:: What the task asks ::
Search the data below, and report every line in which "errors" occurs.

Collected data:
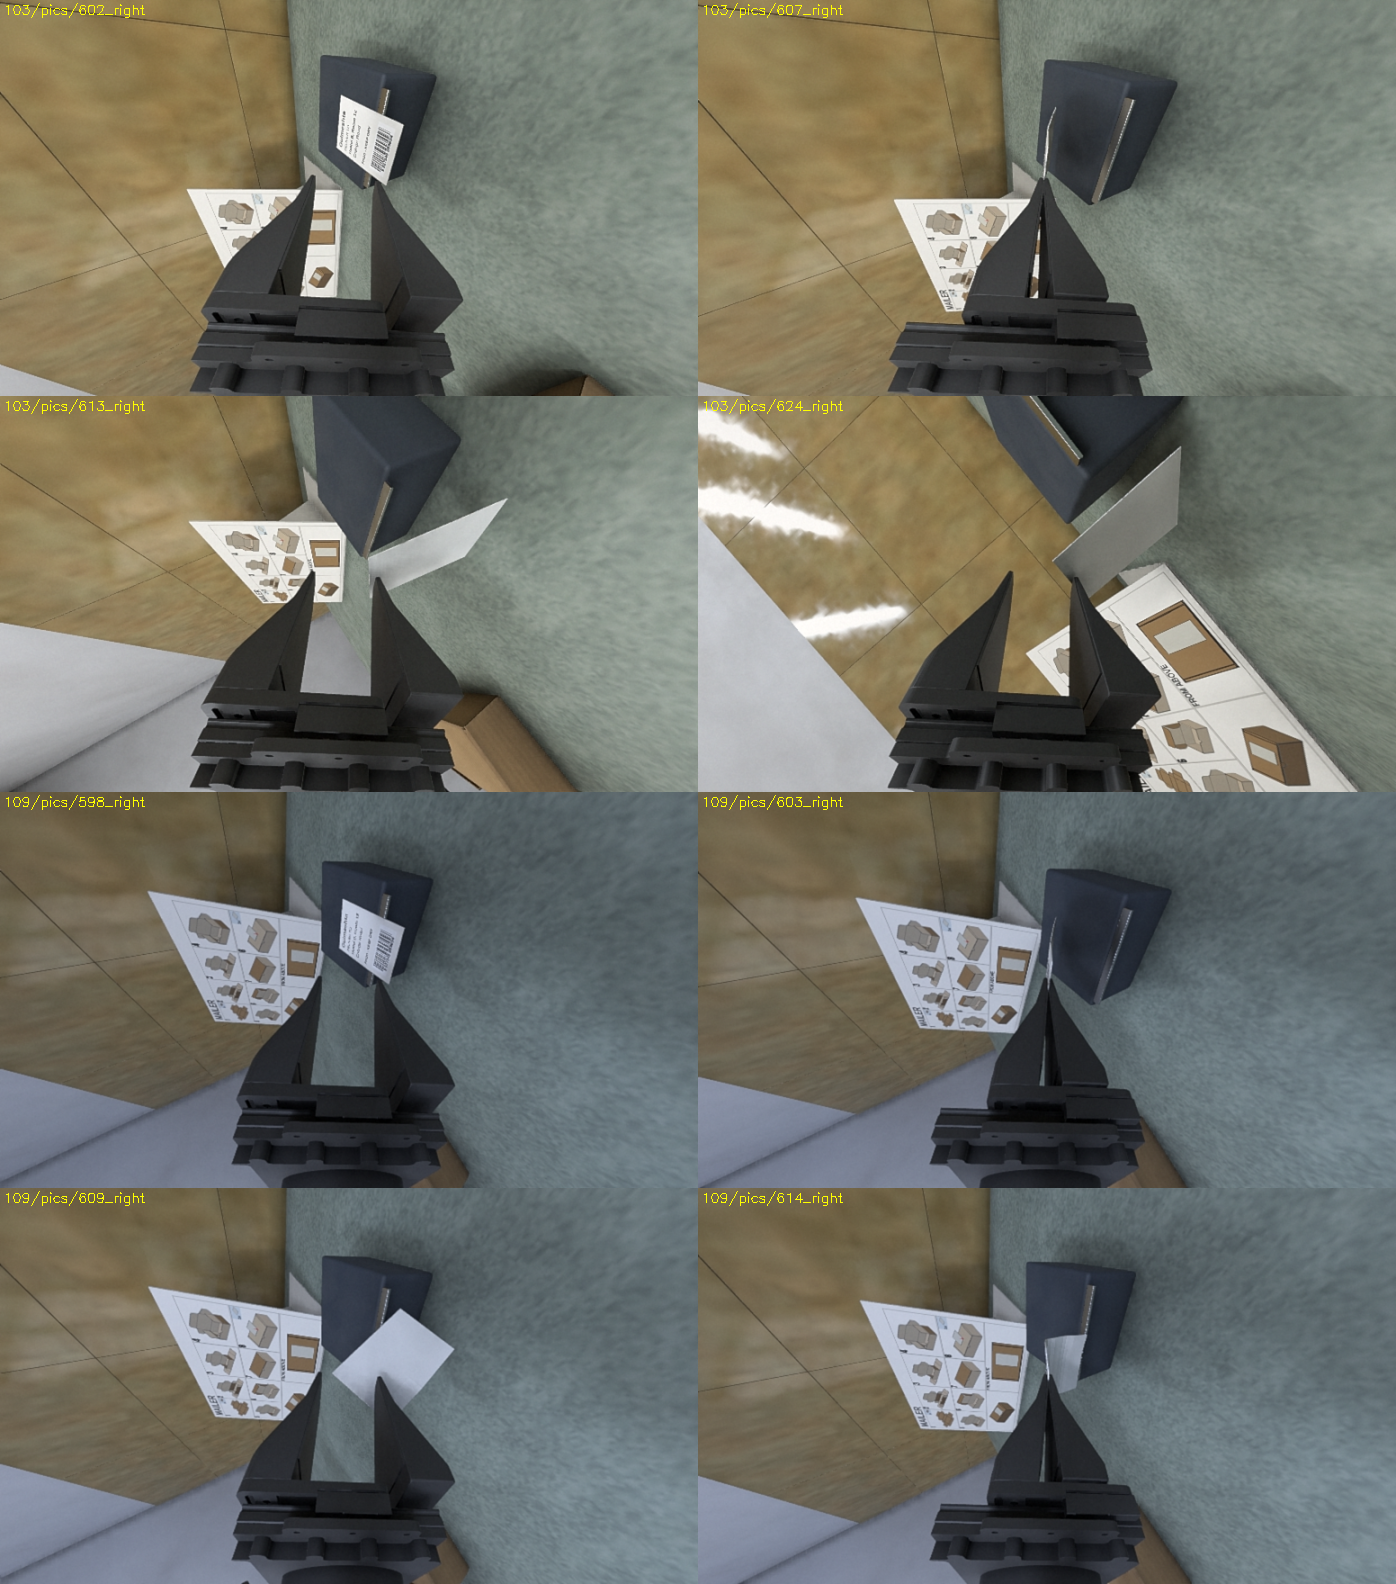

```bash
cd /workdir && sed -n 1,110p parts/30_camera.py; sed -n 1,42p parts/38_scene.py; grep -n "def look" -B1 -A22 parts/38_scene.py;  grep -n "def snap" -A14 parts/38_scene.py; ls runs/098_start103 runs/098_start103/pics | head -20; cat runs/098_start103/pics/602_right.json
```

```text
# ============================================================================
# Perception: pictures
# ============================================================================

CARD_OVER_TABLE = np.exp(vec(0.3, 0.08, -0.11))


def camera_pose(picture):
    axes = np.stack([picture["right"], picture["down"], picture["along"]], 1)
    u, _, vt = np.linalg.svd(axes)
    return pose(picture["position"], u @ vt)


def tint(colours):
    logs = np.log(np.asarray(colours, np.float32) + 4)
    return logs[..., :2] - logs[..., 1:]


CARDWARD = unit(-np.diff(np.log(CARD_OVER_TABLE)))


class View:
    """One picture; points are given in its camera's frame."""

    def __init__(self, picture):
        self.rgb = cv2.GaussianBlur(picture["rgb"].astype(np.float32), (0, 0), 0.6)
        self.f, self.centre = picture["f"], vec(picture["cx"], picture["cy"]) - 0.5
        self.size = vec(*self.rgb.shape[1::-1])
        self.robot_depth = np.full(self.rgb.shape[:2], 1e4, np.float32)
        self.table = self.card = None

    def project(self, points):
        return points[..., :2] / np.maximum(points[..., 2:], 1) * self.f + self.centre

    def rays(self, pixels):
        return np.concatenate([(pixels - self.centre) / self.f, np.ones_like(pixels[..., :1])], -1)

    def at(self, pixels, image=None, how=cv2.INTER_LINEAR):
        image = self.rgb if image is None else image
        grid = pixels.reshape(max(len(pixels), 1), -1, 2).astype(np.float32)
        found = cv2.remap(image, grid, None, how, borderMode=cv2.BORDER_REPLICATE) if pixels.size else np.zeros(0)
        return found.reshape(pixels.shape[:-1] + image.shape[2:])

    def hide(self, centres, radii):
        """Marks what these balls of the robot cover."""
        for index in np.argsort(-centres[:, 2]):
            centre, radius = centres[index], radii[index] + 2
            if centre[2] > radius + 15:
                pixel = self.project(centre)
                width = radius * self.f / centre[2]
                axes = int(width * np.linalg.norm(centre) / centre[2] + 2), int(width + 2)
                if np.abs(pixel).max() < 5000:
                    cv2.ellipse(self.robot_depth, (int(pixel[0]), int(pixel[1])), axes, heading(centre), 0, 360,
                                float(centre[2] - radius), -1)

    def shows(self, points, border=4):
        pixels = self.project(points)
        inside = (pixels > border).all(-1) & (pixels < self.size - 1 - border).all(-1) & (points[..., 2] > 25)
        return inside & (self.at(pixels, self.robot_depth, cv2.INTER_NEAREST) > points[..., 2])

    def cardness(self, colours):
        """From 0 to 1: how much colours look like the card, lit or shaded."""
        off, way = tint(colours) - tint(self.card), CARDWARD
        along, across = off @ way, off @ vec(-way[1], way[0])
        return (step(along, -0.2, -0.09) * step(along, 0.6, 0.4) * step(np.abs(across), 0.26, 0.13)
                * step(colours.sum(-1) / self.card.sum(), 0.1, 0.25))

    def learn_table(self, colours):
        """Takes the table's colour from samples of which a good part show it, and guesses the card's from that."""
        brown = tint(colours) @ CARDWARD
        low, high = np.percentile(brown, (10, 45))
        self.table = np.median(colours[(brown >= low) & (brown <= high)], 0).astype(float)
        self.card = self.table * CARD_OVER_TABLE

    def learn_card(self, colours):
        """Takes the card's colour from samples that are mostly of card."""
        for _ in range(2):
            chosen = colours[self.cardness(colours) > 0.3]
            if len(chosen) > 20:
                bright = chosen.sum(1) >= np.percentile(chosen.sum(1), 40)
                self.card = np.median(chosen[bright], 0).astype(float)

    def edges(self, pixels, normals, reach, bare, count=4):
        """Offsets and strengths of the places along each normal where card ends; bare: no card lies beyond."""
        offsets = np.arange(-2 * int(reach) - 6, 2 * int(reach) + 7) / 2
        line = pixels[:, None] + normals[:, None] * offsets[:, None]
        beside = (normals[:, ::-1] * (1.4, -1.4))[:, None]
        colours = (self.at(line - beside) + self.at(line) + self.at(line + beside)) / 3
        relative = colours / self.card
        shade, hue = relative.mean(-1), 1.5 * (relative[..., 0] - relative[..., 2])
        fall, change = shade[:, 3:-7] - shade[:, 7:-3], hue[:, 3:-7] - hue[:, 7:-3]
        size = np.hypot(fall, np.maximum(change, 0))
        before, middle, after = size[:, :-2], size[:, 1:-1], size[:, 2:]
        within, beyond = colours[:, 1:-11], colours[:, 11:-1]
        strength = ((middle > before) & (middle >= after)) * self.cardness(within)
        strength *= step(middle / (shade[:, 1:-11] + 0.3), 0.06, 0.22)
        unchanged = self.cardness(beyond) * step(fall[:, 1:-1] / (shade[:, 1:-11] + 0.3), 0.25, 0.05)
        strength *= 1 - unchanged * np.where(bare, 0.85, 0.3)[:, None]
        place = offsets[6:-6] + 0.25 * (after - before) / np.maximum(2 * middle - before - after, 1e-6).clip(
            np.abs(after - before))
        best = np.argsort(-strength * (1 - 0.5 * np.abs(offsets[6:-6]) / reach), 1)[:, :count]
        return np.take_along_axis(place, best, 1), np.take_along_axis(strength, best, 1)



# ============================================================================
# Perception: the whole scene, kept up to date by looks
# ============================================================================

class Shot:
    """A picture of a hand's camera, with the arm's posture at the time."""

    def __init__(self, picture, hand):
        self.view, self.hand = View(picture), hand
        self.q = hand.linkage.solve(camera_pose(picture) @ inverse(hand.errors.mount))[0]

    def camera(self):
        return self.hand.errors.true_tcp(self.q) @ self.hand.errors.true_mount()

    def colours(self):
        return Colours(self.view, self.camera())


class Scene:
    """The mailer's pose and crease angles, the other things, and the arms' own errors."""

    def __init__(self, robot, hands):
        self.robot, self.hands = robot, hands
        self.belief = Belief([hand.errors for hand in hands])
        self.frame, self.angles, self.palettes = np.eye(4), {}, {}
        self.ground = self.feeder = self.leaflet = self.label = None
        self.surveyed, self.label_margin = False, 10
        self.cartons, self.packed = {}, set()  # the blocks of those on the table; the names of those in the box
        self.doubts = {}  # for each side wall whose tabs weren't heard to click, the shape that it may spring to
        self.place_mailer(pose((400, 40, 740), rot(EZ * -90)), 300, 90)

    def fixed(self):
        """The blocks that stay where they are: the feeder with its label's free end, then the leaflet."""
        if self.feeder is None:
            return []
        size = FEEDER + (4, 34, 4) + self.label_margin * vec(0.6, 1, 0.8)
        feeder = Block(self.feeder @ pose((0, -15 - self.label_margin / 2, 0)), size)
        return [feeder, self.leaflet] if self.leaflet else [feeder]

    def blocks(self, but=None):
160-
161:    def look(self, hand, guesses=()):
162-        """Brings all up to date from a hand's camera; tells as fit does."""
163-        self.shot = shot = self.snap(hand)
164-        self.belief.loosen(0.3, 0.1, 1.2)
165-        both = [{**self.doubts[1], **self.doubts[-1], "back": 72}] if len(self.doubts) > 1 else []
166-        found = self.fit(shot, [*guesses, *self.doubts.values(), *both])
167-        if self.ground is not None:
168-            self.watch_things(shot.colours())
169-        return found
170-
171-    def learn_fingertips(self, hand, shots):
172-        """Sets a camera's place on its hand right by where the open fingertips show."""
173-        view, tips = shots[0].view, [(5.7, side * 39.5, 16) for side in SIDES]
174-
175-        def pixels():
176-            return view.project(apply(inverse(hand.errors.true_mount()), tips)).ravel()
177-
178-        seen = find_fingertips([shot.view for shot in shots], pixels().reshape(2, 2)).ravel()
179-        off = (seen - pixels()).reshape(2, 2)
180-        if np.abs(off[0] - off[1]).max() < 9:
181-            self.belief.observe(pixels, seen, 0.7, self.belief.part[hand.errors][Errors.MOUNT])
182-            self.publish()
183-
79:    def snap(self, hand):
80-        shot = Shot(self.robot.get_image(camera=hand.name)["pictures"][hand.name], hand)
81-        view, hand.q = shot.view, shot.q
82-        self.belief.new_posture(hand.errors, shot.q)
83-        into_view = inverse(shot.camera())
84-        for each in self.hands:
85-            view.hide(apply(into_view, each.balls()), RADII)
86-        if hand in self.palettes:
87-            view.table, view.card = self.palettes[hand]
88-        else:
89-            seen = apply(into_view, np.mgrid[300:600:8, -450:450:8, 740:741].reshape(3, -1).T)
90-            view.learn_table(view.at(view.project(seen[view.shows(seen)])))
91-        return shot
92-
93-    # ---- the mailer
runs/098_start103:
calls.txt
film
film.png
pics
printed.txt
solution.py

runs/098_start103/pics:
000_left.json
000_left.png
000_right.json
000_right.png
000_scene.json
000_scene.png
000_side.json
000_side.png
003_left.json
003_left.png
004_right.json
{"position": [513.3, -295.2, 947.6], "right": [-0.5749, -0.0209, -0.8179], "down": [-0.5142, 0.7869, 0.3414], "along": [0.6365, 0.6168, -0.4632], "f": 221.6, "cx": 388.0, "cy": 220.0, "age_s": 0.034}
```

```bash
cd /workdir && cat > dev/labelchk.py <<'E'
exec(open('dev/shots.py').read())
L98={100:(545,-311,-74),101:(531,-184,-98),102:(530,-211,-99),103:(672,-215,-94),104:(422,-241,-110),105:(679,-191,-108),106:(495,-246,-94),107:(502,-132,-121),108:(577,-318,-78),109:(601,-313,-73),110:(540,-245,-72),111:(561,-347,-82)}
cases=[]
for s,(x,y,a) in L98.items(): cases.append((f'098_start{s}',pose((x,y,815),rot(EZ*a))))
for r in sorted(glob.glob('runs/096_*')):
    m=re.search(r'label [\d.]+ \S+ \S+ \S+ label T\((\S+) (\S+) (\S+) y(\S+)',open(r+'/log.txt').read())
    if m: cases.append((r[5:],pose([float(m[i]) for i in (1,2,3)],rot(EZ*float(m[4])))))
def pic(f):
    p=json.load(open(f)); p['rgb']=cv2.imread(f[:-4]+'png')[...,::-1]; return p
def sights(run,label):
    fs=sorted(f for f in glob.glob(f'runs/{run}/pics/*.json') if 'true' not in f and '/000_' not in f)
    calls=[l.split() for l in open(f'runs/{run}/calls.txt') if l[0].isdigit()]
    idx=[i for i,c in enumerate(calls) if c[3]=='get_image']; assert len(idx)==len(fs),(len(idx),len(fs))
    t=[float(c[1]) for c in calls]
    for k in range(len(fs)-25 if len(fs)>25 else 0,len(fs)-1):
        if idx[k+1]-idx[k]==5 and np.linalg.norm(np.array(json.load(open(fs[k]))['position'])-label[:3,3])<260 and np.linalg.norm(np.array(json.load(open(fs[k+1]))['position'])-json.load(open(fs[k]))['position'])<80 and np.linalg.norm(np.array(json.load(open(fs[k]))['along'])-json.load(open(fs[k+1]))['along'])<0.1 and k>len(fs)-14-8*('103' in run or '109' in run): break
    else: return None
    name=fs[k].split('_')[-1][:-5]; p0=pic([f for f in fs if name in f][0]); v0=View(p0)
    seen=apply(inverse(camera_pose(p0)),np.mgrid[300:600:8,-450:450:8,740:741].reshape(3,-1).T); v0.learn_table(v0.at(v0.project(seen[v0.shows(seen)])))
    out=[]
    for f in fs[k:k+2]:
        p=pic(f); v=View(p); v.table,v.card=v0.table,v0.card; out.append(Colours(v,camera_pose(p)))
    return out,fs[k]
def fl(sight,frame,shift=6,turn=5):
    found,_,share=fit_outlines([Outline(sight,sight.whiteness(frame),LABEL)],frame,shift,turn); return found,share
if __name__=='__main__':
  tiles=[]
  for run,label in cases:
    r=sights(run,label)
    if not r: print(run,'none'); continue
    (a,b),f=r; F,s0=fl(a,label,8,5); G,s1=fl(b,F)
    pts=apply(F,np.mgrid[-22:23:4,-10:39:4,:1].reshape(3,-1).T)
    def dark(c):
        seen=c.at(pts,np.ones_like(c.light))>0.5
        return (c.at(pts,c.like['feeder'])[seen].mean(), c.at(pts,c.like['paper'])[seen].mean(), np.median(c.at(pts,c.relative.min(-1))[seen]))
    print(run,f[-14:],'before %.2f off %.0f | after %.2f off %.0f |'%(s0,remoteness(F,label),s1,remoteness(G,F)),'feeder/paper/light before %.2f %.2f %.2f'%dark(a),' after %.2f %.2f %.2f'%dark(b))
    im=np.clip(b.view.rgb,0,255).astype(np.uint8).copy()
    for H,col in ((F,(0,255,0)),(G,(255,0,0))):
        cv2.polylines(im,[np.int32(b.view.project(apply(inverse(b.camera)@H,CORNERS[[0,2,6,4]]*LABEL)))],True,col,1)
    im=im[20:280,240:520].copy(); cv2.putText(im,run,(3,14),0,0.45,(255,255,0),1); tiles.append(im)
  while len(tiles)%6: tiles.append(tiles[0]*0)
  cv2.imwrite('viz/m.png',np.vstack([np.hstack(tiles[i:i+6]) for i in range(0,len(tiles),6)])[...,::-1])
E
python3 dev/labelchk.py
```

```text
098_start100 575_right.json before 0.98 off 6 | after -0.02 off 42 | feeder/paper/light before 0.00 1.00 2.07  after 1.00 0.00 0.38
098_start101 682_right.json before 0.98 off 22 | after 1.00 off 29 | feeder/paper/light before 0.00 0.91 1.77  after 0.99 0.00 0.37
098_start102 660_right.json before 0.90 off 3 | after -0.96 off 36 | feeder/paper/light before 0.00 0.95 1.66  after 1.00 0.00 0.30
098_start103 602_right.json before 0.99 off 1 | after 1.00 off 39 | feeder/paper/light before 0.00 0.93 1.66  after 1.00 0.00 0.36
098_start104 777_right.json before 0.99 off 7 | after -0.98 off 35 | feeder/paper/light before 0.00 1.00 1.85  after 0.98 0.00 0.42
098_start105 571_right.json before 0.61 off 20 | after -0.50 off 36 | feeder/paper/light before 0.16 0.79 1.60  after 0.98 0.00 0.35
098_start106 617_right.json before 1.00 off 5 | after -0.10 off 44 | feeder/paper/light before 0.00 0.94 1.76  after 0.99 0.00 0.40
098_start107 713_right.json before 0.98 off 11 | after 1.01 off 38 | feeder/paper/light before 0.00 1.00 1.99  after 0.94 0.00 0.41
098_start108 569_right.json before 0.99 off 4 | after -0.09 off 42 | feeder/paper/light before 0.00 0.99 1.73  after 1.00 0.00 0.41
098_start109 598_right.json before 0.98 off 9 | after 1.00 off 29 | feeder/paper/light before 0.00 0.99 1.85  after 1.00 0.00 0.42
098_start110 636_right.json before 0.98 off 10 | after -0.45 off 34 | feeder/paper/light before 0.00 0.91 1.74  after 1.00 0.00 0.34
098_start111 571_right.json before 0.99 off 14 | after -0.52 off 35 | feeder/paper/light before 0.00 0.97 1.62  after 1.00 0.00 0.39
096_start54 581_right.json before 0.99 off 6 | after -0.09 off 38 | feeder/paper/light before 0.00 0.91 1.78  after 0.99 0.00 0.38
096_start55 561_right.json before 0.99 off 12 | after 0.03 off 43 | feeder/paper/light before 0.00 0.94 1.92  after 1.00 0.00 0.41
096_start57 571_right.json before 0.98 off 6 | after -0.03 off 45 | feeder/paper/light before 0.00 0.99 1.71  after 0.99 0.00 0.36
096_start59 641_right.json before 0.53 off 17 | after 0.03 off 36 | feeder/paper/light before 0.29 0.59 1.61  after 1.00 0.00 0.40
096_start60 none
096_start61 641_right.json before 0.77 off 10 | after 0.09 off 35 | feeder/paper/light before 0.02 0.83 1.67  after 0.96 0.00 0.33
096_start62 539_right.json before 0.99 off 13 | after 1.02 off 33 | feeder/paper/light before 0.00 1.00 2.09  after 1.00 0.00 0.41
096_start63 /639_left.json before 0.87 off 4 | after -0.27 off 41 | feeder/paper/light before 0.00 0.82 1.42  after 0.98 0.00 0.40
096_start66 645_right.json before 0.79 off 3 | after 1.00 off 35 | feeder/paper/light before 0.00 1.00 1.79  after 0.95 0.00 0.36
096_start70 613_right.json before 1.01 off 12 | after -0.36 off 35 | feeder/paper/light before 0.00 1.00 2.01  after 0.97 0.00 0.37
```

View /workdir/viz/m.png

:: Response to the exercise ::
        self.q = hand.linkage.solve(camera_pose(picture) @ inverse(hand.errors.mount))[0]
        return self.hand.errors.true_tcp(self.q) @ self.hand.errors.true_mount()
    """The mailer's pose and crease angles, the other things, and the arms' own errors."""
        self.belief = Belief([hand.errors for hand in hands])
176-            return view.project(apply(inverse(hand.errors.true_mount()), tips)).ravel()
181-            self.belief.observe(pixels, seen, 0.7, self.belief.part[hand.errors][Errors.MOUNT])
82-        self.belief.new_posture(hand.errors, shot.q)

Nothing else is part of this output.